Had a very interesting night tonight on Twitter. I noticed a woman say she had bought her kids Bulletstorm (a really fun but uber-violent First-Person Shooter).
I asked what age her children were and she said 10 and 13 years old. This made me take a step back. I was actually stunned. A 10-year old playing Bulletstorm!! Madness. I have a massive list of games that I wouldn’t let a 10 year old play and that is one of them…there is a blurry line as to what age I would let kids play that game but 10 just seems to be a tad too young.
I’m not judging the mother here. Maybe she believes that her kids are sensible and stable and can handle playing that kind of game. She probably knows them better than anyone and she even said she knows her kids ‘know it’s only a game’ but what happens when they go to school and tell their friends.
Those other kids will want to play it. They will want to get their hands on it. Or they will want to head to their mates house to play it.
And this is where i have the problem I guess. We have ratings for a reason. Many of us in Australia have been fighting for an R18 rating to ensure that certain games are seen by certain audiences. It’s for a reason. Across the globe there are a lot of games that have an 18 rating because the content is deemed unacceptable to 10 year olds in the eyes of most gamers.
I have grown up playing games. I play Pong back in the 70s and I have played every single GTA game. I played Modern Warfare for hours and hours (not Black Ops though that was a bit shit).

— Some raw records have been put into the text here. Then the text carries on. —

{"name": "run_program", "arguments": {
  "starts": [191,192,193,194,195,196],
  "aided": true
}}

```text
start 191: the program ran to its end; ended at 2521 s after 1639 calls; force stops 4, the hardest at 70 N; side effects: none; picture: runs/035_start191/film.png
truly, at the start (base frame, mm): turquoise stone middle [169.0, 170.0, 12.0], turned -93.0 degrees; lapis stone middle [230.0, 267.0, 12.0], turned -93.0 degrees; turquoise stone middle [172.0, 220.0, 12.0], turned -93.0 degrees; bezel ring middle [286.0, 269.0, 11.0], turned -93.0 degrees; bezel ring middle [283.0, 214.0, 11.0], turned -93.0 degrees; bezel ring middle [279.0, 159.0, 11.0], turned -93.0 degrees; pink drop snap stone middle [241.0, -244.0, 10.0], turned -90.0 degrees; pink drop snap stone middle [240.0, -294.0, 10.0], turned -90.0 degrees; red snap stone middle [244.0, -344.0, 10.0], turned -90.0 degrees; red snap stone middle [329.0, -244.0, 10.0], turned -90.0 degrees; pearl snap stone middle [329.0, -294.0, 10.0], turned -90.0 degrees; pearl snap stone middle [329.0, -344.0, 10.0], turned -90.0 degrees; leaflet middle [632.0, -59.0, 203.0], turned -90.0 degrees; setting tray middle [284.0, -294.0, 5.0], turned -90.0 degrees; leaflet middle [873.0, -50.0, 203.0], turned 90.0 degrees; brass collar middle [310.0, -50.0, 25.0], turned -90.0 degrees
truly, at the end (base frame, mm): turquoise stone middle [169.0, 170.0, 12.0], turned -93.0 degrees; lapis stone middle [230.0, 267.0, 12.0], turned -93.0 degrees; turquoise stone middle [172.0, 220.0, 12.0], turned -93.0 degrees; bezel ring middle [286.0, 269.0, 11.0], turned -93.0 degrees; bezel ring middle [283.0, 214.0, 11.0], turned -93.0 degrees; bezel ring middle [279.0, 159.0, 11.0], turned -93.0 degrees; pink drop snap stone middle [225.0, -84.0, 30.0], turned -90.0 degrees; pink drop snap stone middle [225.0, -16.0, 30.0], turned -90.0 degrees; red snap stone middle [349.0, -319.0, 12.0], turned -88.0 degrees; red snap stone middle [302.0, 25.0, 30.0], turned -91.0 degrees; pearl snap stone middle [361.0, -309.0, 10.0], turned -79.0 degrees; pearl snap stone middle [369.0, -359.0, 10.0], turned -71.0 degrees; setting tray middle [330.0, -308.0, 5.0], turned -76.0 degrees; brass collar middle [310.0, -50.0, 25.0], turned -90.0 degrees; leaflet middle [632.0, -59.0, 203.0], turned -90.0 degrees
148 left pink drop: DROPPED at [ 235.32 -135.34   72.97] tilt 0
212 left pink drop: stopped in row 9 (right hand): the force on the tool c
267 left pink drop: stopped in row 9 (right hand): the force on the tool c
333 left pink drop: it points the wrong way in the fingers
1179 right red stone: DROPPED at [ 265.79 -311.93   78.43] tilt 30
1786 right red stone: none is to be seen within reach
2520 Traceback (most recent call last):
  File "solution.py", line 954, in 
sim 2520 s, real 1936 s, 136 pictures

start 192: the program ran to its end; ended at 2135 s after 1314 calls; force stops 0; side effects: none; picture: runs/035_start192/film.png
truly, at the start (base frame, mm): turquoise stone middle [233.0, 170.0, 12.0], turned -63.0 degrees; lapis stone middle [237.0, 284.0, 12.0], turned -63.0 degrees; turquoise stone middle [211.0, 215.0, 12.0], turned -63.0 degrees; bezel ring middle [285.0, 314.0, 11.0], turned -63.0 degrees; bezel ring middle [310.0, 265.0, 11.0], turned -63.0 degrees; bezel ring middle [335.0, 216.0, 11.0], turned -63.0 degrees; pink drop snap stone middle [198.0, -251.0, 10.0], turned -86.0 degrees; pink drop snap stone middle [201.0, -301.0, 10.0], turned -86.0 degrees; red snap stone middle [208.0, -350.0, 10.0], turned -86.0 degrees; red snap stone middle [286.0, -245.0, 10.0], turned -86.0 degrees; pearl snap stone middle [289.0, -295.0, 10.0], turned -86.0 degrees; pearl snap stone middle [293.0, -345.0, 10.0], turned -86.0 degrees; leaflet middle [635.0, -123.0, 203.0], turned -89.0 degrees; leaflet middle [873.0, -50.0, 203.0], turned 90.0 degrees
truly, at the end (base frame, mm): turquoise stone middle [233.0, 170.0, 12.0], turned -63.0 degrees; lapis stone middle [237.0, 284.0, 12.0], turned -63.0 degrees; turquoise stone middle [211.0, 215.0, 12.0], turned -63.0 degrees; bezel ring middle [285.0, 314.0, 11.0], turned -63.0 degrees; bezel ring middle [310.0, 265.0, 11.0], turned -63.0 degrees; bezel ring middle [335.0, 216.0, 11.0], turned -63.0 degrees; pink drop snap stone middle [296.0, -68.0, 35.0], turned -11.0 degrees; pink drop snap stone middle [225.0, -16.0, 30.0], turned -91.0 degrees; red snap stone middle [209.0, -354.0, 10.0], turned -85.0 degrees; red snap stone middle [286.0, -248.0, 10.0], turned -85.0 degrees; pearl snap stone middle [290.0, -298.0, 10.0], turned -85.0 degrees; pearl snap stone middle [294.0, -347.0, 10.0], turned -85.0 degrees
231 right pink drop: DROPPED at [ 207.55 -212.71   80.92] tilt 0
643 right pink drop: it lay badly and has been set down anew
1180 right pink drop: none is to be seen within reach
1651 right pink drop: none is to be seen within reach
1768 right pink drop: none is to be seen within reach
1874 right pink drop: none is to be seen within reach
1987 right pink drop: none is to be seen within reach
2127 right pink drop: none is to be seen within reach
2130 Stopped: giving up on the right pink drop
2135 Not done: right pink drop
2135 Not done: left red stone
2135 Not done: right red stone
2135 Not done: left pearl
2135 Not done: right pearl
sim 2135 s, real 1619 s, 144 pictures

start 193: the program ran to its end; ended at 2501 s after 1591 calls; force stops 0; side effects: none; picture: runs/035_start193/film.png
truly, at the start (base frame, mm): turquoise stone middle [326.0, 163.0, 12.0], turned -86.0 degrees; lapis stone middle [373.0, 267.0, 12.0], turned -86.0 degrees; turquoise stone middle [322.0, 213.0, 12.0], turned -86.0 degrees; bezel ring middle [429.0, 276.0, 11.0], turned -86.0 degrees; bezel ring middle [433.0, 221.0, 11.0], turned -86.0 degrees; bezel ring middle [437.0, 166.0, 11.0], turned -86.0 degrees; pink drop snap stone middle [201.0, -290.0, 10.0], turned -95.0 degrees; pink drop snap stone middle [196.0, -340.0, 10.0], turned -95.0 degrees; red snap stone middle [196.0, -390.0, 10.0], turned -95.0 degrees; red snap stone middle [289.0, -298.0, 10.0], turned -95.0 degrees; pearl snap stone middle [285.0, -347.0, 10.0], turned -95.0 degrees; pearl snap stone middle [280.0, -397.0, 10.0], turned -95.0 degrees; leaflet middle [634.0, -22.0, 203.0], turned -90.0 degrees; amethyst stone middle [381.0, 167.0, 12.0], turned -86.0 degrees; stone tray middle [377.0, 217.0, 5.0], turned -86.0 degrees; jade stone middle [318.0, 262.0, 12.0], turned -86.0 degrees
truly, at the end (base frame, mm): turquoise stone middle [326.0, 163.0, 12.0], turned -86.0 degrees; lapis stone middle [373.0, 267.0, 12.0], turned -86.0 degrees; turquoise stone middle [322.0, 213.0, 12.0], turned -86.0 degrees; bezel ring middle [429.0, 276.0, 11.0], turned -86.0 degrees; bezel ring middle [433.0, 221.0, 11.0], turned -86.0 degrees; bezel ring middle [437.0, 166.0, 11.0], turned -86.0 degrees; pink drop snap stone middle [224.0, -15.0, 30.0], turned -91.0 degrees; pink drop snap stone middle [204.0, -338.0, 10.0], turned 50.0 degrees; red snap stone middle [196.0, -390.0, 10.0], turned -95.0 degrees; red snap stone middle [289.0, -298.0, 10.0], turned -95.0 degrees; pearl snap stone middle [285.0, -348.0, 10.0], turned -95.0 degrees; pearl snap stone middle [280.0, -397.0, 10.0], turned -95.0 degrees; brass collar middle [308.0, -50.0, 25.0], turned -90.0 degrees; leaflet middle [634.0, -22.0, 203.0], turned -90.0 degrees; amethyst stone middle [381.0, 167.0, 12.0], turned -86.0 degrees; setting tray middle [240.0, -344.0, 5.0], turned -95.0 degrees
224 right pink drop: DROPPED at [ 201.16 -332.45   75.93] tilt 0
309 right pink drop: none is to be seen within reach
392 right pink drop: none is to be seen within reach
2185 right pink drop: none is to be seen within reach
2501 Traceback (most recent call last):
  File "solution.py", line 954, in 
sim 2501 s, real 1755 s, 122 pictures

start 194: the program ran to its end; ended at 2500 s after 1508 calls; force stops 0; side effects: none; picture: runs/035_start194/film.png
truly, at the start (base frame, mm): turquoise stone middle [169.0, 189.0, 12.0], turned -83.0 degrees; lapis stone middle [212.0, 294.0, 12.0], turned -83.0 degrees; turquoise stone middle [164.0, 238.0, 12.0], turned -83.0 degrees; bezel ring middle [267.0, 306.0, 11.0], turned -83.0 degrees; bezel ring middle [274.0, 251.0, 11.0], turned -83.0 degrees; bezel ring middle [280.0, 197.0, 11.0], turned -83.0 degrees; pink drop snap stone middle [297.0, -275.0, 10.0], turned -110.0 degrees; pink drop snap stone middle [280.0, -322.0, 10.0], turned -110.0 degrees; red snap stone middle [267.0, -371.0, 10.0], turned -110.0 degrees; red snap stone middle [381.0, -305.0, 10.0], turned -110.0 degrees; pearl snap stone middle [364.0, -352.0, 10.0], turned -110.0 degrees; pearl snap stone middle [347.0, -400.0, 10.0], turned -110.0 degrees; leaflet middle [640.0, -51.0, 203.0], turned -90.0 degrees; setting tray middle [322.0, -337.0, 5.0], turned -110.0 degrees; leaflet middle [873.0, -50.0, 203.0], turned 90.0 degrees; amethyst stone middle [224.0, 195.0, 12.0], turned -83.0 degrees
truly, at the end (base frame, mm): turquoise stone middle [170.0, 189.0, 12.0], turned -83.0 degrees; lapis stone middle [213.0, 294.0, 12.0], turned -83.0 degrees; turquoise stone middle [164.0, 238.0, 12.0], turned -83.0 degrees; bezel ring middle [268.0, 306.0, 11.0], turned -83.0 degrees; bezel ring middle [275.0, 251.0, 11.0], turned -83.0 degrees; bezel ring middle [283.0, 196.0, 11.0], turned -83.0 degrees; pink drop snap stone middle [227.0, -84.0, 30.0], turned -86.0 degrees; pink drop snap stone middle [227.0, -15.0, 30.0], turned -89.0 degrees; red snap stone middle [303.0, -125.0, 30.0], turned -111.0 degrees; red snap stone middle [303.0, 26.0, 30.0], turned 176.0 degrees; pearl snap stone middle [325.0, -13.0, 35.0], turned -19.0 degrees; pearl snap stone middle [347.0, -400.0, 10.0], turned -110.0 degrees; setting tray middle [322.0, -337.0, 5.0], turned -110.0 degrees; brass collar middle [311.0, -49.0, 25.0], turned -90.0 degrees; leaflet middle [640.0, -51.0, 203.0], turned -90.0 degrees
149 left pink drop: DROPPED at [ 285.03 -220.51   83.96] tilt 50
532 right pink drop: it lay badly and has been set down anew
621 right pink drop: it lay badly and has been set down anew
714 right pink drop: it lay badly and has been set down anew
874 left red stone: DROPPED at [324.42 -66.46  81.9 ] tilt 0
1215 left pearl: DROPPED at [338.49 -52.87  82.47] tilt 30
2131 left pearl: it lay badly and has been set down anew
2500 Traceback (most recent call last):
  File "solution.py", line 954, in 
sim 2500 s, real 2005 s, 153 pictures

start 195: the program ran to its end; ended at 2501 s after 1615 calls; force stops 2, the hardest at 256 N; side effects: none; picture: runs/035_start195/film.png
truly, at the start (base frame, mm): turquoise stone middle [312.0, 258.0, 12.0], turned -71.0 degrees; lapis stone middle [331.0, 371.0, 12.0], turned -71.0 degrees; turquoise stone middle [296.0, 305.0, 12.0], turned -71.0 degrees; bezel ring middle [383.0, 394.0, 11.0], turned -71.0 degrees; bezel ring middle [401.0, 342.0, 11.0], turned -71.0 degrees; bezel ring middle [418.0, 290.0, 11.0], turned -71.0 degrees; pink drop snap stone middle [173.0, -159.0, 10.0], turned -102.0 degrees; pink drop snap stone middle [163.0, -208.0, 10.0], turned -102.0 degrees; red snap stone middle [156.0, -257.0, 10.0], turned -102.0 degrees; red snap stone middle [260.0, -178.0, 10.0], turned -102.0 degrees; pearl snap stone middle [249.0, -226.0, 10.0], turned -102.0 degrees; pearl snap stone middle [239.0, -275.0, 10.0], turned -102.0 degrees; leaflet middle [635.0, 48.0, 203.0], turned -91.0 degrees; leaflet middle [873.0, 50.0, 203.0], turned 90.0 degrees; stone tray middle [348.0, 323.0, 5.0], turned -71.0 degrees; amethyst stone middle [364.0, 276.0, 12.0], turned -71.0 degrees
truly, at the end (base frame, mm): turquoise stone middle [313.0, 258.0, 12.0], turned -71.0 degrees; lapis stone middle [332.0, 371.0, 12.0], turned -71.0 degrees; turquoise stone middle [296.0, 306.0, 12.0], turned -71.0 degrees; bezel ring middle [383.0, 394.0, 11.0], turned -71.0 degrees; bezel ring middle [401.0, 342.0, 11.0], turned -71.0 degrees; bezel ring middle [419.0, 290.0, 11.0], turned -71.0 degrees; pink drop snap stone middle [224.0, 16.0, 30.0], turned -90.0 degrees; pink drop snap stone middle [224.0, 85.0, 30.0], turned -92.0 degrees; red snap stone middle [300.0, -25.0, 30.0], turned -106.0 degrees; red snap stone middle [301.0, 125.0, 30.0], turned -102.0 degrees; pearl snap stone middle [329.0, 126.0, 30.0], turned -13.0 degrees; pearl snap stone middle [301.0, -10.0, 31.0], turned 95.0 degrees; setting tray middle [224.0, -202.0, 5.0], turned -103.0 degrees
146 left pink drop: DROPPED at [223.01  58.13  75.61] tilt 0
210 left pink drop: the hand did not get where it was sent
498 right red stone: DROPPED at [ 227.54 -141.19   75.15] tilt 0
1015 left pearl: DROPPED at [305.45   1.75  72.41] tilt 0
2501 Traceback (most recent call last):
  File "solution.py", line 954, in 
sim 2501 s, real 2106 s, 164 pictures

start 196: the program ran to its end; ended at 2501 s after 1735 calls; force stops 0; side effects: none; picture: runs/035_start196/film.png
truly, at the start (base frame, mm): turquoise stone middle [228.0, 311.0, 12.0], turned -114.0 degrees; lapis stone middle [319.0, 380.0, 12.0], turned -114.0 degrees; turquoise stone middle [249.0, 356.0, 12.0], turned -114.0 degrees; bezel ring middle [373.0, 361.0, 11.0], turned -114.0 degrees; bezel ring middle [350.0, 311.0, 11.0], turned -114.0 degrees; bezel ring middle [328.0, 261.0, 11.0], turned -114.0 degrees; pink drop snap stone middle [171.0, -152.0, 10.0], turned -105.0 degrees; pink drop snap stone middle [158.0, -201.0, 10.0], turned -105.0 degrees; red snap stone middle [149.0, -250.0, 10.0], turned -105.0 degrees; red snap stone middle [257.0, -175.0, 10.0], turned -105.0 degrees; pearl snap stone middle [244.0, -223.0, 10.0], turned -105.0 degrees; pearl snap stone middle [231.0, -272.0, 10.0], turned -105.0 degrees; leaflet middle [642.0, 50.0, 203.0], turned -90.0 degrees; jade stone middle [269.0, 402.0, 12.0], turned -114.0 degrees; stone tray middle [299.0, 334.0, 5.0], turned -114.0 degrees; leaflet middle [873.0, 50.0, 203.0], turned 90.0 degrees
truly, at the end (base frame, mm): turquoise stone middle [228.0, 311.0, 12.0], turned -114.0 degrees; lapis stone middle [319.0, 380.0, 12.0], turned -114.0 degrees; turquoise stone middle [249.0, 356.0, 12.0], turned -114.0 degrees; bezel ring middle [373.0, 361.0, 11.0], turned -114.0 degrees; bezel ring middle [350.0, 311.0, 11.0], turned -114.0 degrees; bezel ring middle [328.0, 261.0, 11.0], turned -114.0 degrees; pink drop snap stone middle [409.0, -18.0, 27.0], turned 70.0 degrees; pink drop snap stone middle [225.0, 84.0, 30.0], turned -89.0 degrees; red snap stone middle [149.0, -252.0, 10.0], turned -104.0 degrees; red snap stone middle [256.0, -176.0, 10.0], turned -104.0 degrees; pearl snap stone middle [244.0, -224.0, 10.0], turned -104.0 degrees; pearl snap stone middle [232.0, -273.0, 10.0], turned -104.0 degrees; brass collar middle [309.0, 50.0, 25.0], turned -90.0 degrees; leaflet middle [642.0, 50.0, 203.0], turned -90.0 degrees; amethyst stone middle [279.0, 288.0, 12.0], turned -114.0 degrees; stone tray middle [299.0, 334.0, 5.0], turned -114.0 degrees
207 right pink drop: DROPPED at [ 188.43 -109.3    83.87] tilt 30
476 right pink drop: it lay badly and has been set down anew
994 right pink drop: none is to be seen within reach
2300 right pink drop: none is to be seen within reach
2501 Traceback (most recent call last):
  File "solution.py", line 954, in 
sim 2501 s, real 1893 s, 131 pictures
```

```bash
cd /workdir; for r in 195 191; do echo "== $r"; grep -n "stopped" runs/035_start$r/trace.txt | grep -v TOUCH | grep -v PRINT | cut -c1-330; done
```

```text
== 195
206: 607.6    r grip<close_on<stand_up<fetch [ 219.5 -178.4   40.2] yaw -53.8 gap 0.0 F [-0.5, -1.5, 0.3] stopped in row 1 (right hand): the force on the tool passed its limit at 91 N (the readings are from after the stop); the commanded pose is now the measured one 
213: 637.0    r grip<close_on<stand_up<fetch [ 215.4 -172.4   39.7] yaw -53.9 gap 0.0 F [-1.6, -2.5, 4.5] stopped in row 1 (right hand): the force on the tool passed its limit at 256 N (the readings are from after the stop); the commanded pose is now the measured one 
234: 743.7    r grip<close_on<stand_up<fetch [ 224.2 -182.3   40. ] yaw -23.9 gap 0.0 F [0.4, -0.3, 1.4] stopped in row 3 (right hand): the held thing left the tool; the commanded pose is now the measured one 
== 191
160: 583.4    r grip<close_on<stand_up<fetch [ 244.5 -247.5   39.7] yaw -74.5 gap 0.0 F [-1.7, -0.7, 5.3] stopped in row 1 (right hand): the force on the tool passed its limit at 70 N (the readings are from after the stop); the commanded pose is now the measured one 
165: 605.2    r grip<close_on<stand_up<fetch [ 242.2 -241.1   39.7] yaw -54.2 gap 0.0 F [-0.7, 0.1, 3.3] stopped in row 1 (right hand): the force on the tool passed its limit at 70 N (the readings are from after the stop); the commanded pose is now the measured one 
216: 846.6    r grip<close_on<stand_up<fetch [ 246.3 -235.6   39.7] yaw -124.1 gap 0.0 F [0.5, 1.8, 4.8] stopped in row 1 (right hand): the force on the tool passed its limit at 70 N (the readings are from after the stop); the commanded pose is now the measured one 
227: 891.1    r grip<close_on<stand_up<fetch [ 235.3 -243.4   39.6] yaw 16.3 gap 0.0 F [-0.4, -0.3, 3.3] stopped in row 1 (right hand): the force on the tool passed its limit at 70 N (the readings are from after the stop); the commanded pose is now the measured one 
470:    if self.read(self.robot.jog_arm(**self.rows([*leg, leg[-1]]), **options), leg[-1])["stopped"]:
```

Hell I even played Leisure Suit Larry when I was 16 and was baffled as to what a profalactic was but I believe that we have rating systems for a reason.
Yes they are a guideline
Yes they are an option.
But if a storeowner sells a 10 year a copy of an 18 game in Britain or an NC-17 game in the US (I think that’s the rating) then they can be fined a damn lot of money because it is illegal.
In Australia there are some people who don’t believe an R18 should be introduced and who are doing their damned best to stop it ever happening.
I could go on but the amazingly talented writer Mark Serrels who writes for Kotaku in Australia says it so much better than I:
Ultimately it is the choice of a parent to choose what film their kids watch, what content they see on the internet and what games they play.
I have no doubt the mother I spoke to is a good woman who knows her kids and I hope she sits with them while they play. But for the handful of fantastic mothers and fathers out there there are also a whole bunch who just want their kids out of their hair and will buy them any game just to keep them away…and that’s where the problems arise.
We need games ratings in this country.
We need parents to adhere to the ratings to ensure that those trying to stop the R18 don’t get any more fodder for their battle against us.